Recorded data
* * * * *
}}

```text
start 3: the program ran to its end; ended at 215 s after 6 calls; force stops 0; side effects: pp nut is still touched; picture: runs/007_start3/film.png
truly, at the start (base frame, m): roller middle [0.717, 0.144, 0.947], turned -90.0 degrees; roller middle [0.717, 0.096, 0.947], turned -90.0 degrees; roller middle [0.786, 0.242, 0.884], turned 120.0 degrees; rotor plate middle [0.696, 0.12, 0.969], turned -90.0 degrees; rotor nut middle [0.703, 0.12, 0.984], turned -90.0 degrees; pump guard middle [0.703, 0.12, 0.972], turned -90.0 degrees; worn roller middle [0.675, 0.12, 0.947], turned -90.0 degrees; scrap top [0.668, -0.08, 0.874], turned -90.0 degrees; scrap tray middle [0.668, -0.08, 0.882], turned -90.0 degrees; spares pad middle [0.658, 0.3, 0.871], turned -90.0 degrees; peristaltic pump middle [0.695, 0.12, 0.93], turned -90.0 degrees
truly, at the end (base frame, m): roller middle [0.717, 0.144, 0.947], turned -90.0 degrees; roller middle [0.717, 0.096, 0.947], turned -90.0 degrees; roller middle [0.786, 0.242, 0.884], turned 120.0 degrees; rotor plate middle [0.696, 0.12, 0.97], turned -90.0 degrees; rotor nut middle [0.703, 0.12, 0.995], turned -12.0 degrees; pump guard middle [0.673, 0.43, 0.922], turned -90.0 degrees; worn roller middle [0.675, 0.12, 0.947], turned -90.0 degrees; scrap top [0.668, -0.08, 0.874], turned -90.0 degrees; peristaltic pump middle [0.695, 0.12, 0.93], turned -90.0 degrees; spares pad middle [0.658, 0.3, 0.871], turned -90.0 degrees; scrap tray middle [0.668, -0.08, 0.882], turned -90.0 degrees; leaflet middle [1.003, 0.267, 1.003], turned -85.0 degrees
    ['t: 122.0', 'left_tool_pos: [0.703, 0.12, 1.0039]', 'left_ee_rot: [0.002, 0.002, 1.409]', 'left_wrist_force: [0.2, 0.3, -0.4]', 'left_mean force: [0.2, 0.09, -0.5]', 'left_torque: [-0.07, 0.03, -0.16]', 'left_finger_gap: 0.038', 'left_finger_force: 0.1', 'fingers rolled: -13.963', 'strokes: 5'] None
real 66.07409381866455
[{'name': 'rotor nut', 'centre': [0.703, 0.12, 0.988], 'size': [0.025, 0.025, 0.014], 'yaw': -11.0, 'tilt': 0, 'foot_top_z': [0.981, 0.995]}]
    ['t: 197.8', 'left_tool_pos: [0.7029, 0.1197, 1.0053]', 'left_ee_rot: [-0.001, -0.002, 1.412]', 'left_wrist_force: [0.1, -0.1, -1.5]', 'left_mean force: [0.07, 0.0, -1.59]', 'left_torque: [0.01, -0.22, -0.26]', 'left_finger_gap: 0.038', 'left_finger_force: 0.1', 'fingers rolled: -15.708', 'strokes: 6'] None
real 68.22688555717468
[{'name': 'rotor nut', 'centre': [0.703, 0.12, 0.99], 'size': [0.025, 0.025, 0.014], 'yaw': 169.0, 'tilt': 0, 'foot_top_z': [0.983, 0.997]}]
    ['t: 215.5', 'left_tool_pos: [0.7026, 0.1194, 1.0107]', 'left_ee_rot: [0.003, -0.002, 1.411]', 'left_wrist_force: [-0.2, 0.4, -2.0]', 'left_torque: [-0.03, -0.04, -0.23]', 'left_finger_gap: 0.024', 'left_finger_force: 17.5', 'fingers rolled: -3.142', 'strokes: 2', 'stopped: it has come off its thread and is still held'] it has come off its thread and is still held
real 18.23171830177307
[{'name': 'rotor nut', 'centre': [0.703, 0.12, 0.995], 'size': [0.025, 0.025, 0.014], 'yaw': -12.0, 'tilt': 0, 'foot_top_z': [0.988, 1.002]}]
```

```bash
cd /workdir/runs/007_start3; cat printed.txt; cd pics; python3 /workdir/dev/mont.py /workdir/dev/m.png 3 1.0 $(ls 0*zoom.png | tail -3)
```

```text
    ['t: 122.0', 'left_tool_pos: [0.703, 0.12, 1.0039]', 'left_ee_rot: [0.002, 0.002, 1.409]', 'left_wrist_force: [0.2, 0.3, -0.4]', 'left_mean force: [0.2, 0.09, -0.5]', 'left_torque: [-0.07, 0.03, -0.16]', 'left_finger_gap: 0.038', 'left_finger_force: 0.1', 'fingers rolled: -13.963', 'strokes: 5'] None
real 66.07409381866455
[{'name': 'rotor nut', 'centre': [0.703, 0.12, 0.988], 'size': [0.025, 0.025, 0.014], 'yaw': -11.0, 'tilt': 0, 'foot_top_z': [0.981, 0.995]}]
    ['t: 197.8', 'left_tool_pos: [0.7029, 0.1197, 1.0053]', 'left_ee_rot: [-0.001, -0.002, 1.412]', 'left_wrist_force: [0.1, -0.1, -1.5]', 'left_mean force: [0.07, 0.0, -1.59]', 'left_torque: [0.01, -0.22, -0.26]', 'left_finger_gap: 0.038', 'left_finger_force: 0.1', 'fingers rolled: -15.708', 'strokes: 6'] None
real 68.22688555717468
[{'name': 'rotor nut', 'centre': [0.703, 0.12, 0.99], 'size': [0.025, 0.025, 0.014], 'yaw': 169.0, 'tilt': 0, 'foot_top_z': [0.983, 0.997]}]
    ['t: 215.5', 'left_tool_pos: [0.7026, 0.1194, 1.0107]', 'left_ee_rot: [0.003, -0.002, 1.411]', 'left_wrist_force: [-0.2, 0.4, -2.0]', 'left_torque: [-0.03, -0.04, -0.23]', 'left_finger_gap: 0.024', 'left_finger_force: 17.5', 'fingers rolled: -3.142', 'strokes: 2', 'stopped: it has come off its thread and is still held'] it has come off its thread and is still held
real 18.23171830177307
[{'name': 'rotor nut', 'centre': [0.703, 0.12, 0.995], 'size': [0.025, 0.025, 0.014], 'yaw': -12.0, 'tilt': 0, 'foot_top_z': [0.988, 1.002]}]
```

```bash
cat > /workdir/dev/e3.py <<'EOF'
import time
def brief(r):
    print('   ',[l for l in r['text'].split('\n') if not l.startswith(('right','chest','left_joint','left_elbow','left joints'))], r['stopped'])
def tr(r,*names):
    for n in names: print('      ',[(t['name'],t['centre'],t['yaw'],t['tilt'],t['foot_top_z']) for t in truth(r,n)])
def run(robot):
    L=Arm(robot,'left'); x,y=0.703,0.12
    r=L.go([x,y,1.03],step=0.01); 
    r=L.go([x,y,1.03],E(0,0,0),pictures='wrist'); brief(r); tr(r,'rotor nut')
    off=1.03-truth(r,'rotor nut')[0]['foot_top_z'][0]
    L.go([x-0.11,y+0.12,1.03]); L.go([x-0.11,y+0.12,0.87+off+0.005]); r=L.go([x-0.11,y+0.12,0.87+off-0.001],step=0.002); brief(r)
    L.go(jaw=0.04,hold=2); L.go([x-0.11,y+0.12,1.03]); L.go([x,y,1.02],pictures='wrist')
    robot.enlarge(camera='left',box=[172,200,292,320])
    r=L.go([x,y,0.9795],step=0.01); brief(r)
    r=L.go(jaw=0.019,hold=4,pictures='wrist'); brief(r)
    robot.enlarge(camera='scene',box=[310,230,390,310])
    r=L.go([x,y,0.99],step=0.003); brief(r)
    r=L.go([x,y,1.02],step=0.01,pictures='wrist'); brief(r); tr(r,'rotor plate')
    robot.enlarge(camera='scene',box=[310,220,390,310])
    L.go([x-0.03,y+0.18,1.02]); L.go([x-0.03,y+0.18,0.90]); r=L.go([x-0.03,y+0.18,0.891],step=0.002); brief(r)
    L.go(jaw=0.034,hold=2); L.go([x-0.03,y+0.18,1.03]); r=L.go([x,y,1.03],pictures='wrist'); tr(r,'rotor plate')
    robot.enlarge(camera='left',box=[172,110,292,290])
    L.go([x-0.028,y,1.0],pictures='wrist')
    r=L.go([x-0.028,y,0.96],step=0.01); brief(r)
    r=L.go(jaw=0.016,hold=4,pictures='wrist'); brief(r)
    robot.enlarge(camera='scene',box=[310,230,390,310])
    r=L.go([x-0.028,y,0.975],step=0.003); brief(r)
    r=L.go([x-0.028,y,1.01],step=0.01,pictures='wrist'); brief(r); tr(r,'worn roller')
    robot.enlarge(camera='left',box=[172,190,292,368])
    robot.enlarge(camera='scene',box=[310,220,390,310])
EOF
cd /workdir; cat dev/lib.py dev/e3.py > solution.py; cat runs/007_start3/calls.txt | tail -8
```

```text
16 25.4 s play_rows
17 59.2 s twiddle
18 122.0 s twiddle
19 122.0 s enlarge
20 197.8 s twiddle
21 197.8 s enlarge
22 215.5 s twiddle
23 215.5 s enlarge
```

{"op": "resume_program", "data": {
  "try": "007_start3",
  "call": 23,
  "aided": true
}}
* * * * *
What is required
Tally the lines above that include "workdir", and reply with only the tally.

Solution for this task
3